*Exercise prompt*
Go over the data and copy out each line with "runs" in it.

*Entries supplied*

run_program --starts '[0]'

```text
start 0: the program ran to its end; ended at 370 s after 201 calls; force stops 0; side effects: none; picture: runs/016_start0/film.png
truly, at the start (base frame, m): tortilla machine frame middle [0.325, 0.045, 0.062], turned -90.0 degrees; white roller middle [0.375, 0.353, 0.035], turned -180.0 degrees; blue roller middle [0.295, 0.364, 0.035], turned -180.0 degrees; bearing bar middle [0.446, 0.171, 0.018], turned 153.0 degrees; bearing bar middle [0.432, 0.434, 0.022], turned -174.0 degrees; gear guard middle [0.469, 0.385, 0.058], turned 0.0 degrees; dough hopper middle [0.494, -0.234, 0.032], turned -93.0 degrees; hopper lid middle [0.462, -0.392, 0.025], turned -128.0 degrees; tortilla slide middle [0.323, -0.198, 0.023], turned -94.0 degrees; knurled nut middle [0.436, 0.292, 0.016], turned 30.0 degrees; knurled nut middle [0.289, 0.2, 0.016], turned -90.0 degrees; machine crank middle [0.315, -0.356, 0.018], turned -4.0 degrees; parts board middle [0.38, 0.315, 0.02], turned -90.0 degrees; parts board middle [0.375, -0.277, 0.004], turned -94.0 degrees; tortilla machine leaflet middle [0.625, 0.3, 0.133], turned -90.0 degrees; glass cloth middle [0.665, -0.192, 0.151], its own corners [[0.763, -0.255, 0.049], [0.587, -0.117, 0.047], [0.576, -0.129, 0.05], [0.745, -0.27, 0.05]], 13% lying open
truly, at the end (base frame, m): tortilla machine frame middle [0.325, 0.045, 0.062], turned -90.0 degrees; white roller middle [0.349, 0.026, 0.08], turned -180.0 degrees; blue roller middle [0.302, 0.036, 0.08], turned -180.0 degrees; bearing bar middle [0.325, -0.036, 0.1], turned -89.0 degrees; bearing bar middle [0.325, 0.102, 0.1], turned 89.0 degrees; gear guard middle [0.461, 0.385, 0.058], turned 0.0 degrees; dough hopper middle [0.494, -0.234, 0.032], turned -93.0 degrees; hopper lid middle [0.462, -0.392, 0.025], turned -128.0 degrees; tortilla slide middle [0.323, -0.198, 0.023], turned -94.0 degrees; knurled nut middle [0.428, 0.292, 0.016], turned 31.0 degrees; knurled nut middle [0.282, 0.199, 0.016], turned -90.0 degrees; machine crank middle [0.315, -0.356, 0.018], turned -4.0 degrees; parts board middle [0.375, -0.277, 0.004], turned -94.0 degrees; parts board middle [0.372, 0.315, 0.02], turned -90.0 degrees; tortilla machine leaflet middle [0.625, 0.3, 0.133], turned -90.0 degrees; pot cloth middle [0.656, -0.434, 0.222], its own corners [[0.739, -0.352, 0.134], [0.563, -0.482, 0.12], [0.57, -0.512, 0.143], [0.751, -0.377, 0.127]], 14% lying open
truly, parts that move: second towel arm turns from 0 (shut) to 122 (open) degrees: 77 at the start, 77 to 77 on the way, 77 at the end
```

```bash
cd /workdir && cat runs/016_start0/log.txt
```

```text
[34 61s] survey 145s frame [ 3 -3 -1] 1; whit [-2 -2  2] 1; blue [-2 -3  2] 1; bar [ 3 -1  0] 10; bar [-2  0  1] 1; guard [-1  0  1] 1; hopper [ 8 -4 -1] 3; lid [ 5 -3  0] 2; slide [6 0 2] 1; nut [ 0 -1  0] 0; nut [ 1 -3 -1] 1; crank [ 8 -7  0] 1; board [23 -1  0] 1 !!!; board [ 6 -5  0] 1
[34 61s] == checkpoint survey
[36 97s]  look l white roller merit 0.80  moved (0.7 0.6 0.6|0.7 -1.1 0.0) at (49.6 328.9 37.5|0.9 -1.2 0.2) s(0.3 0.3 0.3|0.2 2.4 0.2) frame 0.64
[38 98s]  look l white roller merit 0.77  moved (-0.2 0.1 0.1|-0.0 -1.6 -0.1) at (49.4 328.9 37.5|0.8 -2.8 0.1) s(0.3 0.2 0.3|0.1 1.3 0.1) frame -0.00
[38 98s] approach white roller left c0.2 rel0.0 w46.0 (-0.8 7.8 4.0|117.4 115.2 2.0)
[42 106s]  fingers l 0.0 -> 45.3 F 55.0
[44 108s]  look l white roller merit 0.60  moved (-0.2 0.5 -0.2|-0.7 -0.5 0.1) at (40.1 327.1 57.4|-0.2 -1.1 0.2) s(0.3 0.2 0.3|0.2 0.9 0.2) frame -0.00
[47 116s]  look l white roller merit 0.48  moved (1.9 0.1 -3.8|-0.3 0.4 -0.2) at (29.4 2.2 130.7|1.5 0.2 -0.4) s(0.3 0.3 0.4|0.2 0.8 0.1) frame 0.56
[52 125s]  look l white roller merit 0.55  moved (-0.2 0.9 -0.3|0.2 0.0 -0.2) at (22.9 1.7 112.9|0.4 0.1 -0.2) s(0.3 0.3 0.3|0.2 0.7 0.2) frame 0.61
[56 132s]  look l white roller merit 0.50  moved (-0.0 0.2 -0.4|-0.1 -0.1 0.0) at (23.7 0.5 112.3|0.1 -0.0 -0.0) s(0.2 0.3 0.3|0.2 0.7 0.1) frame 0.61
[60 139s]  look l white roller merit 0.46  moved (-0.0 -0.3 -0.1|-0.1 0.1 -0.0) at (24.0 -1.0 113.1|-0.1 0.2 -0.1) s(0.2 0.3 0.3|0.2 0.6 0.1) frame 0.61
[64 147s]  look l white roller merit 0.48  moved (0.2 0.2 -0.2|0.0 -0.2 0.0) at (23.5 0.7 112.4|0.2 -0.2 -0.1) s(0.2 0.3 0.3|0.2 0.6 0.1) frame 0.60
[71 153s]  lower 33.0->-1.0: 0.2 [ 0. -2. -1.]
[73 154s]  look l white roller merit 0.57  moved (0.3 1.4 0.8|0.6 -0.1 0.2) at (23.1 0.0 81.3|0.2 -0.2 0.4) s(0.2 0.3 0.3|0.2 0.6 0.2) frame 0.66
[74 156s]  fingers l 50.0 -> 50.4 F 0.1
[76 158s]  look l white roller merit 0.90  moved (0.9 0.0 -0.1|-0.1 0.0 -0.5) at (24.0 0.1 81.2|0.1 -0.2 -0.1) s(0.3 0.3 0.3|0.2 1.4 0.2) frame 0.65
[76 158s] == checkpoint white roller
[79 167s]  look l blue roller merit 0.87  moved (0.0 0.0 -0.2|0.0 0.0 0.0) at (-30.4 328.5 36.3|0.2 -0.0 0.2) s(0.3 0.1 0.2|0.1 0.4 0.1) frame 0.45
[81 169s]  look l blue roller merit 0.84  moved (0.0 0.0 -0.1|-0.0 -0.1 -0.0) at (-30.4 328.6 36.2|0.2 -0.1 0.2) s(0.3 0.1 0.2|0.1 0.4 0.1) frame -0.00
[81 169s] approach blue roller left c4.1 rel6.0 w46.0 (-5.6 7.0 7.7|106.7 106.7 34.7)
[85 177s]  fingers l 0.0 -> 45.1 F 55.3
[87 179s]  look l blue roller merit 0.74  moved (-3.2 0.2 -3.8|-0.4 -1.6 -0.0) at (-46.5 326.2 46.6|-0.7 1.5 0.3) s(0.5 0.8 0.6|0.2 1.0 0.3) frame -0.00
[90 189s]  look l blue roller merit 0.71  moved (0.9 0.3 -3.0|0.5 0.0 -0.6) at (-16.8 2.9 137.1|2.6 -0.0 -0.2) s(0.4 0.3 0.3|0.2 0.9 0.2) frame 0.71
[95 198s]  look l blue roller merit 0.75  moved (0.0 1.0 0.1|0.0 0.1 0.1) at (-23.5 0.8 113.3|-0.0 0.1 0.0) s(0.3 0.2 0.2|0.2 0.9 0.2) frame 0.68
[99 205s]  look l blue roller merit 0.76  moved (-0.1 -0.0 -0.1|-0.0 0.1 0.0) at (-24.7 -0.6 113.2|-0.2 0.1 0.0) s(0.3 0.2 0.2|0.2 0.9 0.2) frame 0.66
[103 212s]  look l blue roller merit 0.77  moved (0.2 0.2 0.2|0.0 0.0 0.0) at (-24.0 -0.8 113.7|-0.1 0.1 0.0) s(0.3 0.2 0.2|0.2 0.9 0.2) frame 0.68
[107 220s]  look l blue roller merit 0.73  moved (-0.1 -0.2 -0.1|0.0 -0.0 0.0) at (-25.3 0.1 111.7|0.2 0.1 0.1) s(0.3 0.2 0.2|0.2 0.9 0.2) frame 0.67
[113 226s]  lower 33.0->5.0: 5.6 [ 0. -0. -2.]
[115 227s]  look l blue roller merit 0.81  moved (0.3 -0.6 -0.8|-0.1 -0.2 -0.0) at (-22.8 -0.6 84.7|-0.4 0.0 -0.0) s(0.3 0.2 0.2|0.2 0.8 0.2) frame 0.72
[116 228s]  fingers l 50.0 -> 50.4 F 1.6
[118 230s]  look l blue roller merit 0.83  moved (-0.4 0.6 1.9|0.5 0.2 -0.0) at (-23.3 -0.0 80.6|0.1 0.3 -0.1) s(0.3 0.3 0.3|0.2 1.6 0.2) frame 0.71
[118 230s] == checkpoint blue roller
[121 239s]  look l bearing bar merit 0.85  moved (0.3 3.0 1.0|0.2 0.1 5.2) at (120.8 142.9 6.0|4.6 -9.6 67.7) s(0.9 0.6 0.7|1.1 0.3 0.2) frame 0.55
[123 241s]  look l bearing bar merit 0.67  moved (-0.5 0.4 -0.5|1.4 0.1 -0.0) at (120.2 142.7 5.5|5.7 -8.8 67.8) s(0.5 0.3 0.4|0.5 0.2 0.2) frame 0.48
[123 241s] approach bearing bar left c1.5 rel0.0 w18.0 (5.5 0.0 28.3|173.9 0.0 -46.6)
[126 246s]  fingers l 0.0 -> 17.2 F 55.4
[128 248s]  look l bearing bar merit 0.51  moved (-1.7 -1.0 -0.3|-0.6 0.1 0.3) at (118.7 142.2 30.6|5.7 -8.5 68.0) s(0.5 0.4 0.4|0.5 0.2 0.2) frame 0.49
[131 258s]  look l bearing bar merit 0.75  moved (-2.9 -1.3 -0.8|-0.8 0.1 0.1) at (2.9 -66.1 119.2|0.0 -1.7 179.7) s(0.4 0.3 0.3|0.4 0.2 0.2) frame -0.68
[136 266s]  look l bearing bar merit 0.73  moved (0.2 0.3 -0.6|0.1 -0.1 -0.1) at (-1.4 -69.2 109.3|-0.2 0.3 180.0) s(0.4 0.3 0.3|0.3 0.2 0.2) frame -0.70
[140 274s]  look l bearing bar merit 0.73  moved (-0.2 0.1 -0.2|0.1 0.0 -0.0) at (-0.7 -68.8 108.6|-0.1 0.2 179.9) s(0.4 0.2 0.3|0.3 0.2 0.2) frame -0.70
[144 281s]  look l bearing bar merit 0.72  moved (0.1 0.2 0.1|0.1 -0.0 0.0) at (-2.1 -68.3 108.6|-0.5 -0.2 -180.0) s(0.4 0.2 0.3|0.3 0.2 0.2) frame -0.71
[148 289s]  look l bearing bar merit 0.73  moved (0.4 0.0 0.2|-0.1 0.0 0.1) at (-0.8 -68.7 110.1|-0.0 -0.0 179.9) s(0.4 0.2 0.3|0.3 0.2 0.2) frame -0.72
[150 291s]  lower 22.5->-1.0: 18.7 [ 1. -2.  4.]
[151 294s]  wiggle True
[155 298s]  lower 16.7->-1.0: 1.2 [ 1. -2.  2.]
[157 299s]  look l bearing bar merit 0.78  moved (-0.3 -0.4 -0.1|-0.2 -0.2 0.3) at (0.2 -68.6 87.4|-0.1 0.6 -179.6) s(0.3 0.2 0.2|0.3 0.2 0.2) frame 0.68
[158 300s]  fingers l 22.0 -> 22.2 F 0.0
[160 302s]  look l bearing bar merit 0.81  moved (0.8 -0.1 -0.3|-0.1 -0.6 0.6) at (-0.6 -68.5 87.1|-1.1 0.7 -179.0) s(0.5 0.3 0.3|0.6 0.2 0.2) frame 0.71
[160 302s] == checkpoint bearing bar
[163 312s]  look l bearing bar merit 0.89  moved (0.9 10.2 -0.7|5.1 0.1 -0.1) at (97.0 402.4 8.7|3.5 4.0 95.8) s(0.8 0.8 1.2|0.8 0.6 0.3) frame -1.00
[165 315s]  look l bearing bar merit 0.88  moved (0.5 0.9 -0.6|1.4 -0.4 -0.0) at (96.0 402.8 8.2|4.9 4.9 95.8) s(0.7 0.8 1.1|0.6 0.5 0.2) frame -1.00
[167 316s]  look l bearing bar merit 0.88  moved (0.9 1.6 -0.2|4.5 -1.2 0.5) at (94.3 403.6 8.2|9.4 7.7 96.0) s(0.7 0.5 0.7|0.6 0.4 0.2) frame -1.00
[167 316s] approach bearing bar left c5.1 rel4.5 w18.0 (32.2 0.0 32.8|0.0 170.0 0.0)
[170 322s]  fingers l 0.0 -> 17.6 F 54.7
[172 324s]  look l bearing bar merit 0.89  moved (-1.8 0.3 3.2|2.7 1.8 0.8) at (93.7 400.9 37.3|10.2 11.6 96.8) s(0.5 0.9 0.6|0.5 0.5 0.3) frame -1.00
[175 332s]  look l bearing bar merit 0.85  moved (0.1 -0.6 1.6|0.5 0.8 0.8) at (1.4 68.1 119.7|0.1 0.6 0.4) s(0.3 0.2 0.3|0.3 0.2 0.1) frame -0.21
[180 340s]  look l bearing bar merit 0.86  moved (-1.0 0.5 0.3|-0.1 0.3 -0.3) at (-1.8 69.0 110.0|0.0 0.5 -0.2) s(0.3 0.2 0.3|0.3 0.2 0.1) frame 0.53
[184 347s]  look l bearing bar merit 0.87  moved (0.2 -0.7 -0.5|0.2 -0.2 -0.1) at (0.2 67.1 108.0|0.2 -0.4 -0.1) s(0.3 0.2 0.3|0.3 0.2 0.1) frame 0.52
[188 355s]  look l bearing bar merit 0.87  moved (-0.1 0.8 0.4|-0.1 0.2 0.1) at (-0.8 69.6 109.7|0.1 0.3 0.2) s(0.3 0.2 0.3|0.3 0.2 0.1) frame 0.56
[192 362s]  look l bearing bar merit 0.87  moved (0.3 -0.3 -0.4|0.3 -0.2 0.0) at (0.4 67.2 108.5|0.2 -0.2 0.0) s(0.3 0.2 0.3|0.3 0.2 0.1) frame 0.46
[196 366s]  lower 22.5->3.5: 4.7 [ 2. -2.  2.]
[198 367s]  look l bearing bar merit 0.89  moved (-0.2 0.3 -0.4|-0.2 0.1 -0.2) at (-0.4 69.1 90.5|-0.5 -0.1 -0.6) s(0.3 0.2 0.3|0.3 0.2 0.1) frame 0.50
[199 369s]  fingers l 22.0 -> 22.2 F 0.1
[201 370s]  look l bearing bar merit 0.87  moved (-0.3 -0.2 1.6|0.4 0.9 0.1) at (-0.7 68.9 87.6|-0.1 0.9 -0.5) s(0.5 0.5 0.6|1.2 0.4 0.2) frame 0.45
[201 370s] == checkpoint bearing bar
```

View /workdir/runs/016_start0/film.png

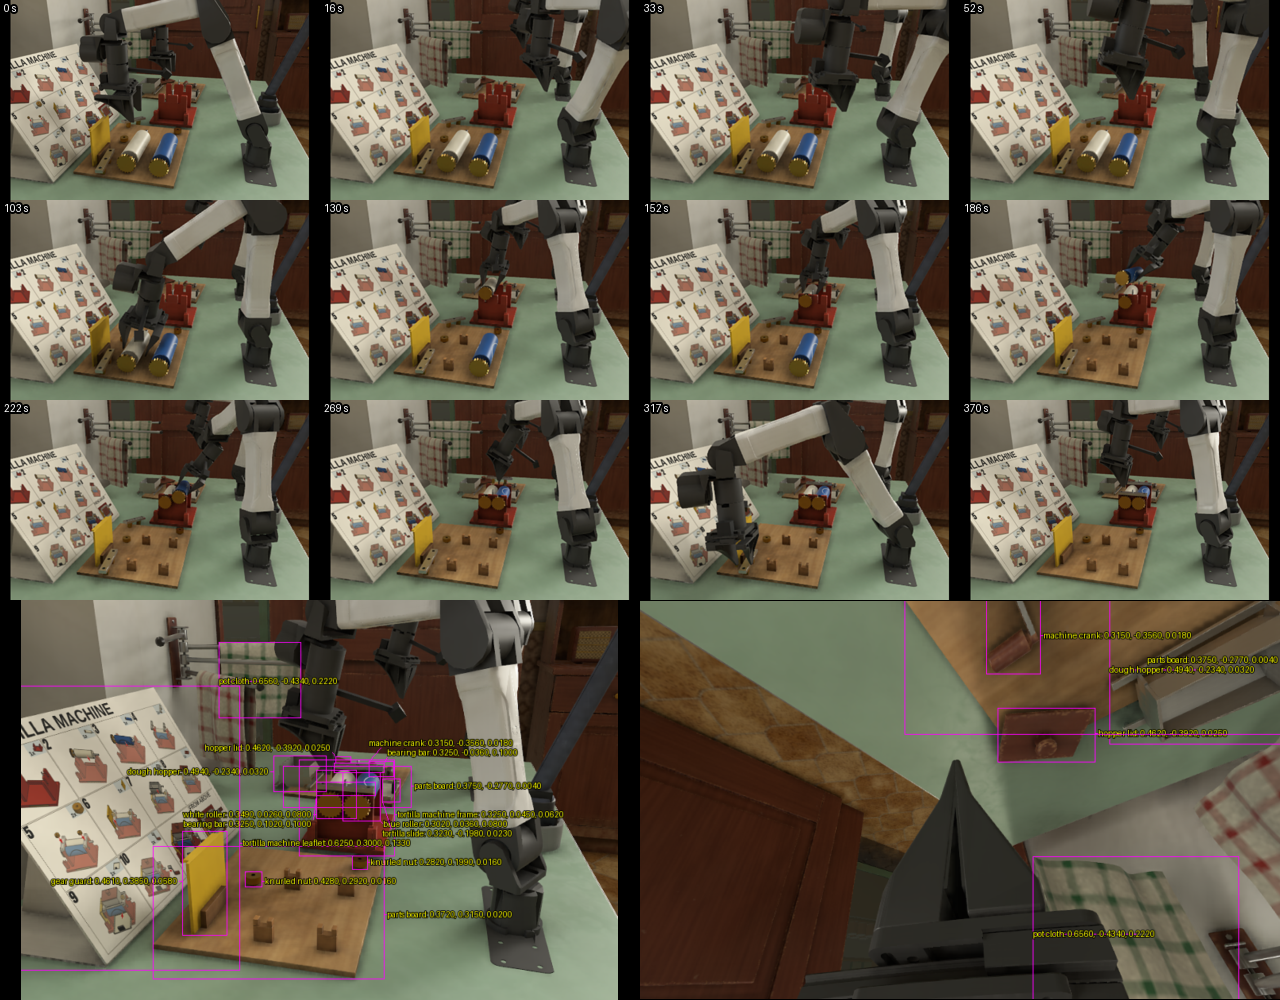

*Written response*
start 0: the program ran to its end; ended at 370 s after 201 calls; force stops 0; side effects: none; picture: runs/016_start0/film.png
cd /workdir && cat runs/016_start0/log.txt
View /workdir/runs/016_start0/film.png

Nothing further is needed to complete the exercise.